Carbocysteinehas been associated with benefits in treating upper and lower respiratory tract infections for decades due to its mucolytic, muco-regulatory, and mucoactive properties. Additionally, carbocysteine exhibits a wide range of anti-inflammatory and antioxidant activities, both in vitro and in vivo. These attributes have been demonstrated in animal models and human studies, indicating its ability to reduce cytokine-driven inflammation in viral infections, prevent bacterial adhesion to epithelial cells [17] [18] , and enhance the penetration of antibiotics through the blood-bronchial barrier [15] .

Furthermore, there has been growing interest in the potential role of mucolytics in the treatment of SARS-CoV-2 infection in recent years [27] [28] . It’s worth nothing that carbocysteine has demonstrated antiviral effects against human rhinovirus, respiratory syncytial virus (RSV), and influenza virus. Additionally, it has been found to influence ciliary motility in the upper airways, which is the primary site of SARS-CoV-2 infection. This influence on ciliary motility in the upper airway is a key aspect of its antiviral action. Cilia in the respiratory tract play a critical role in the body’s defense against respiratory viruses by moving mucus, which traps pathogens, out of the respiratory tract. When respiratory viruses infect the upper airway, they often disrupt normal ciliary function, hindering this natural defense mechanism. Carbocysteine, as a mucolytic agent, helps in restoring ciliary efficiency by modifying the rheological properties of mucus, making it less viscous and easier to clear [10] . This enhancement of ciliary function leads to more effective mucus clearance, crucial for eliminating trapped viruses and other pathogens from the respiratory tract. Consequently, carbocysteine’s effect on mucus clearance may help limit the viral spread to the lower airways [10] .

Thus, the pharmacological properties of carbocysteine make it an ideal candidate for supportive treatment in viral infectious processes of the upper and lower respiratory tract with abundant secretion and difficulty in adequate mucociliary drainage.

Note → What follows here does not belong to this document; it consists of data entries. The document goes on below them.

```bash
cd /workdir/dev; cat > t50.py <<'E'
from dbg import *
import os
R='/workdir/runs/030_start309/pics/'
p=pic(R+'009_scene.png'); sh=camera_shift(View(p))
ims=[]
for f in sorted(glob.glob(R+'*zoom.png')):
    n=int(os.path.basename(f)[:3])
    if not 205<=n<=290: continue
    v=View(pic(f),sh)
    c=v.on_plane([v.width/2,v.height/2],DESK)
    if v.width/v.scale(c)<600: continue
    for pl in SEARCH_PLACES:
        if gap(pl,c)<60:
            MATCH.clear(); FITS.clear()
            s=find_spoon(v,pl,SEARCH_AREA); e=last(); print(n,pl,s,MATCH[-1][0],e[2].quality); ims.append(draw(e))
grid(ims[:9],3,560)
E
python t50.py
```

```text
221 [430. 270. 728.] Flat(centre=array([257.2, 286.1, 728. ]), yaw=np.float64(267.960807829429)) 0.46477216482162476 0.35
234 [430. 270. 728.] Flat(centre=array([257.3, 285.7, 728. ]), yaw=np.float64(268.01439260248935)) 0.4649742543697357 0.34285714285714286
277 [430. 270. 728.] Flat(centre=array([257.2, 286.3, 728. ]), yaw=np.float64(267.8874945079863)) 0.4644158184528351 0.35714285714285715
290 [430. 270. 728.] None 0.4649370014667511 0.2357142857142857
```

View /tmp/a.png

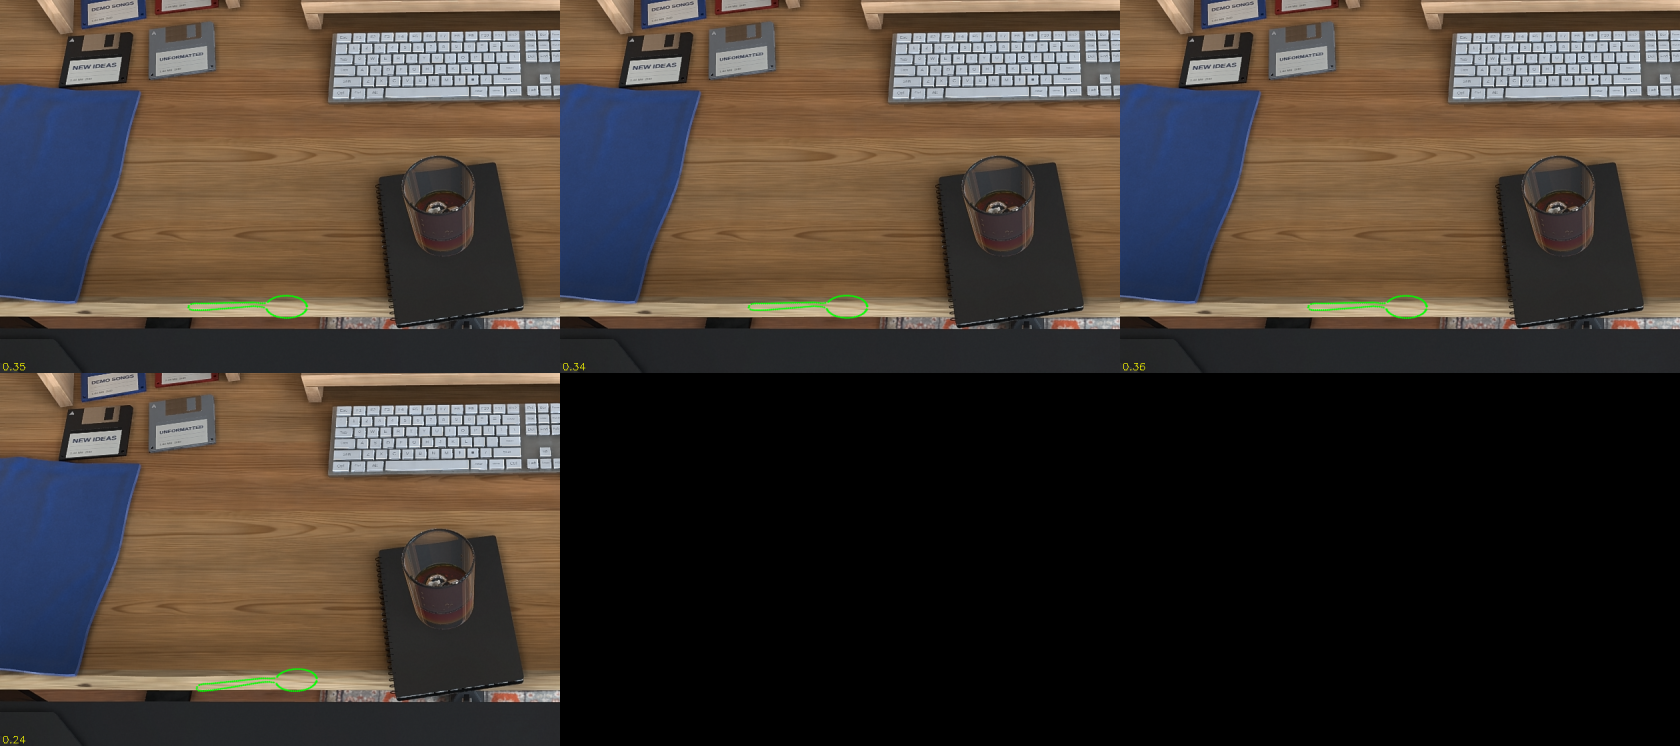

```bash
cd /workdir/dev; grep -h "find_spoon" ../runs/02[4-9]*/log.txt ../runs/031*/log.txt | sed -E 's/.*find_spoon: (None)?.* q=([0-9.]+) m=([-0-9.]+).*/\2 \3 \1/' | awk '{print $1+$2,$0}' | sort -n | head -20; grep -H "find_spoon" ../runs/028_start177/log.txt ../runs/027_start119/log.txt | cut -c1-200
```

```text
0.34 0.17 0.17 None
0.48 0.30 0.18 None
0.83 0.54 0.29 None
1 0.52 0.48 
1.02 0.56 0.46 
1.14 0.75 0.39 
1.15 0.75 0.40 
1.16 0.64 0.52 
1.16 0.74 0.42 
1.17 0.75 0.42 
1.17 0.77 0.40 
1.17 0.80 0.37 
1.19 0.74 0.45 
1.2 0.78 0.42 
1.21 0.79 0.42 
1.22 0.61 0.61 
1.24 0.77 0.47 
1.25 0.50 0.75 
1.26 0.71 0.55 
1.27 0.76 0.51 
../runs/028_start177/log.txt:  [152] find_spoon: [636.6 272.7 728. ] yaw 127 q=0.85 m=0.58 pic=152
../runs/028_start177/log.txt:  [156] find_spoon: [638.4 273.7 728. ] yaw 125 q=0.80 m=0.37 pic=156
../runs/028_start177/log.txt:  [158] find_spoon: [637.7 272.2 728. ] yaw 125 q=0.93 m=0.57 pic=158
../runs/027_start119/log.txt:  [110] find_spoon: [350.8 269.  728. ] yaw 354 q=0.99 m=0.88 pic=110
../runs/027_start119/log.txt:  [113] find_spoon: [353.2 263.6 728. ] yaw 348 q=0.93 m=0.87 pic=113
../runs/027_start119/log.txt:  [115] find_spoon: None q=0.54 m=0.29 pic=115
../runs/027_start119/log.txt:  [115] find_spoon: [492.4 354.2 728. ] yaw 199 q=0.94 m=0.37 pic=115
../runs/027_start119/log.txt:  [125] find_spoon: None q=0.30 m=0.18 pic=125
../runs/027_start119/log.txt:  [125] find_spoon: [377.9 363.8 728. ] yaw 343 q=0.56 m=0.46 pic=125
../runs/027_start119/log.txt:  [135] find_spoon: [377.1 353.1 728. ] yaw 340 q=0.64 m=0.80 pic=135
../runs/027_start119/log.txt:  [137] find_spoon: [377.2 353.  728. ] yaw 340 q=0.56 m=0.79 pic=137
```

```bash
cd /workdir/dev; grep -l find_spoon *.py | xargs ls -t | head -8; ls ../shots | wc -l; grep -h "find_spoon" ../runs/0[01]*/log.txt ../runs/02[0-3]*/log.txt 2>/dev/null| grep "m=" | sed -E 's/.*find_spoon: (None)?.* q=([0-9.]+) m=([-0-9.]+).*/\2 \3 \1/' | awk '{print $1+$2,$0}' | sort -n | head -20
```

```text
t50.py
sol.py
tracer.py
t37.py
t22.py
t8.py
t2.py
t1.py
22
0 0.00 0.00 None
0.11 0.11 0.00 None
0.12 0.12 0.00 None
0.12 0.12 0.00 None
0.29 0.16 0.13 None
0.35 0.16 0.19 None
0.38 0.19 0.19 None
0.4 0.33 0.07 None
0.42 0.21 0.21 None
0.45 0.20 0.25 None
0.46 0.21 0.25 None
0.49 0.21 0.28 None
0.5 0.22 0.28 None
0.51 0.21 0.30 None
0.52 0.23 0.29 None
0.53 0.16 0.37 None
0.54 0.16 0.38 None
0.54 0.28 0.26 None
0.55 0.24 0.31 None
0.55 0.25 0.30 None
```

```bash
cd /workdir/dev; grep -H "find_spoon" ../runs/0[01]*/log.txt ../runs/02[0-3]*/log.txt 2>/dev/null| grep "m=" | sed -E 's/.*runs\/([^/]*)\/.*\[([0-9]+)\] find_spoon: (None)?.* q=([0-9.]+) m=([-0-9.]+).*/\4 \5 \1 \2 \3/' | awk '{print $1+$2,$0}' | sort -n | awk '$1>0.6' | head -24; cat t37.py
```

In conclusion, the study provides a comprehensive examination of carbocysteine’s role as an adjunctive treatment in ARIs. It highlights carbocysteine’s mucoactive, muco-regulatory, anti-inflammatory, and antioxidant properties, reinforcing its efficacy in treating acute bronchopulmonary and otorhinological processes. The findings indicate its broader impact in managing respiratory infections, emphasizing the need for further research into its therapeutic potential. This research contributes to a deeper understanding of carbocysteine’s multifaceted benefits, especially in the context of ARIs without underlying chronic conditions. The study underscores the importance of continuing exploration into carbocysteine’s pharmacokinetics and dynamics, aiming to bolster its application in respiratory healthcare.

Funding Sources

IRB approval status: Not applicable.

Clinicaltrials.gov (or Equivalent) Listing (If Applicable)

Not applicable.

Conflicts of Interest

MCR has received speaker fees from AstraZeneca, Bial, Chiesi, CSL Behring, GSK, Menarini, and Grifols, and consulting fees from GSK, Bial, and ITF Research Pharma. SB has received speaker fees from GSK, AstraZeneca, and ITF Research Pharma. JLRM has done consulting or training work for Abbvie, Takeda, Abbott, ITF Research Pharma, Janssen, Rovi, Rubio, GSK, Lilly, Servier and MSD. MRC is a full-time employee at ITF Research Pharma S.L.U.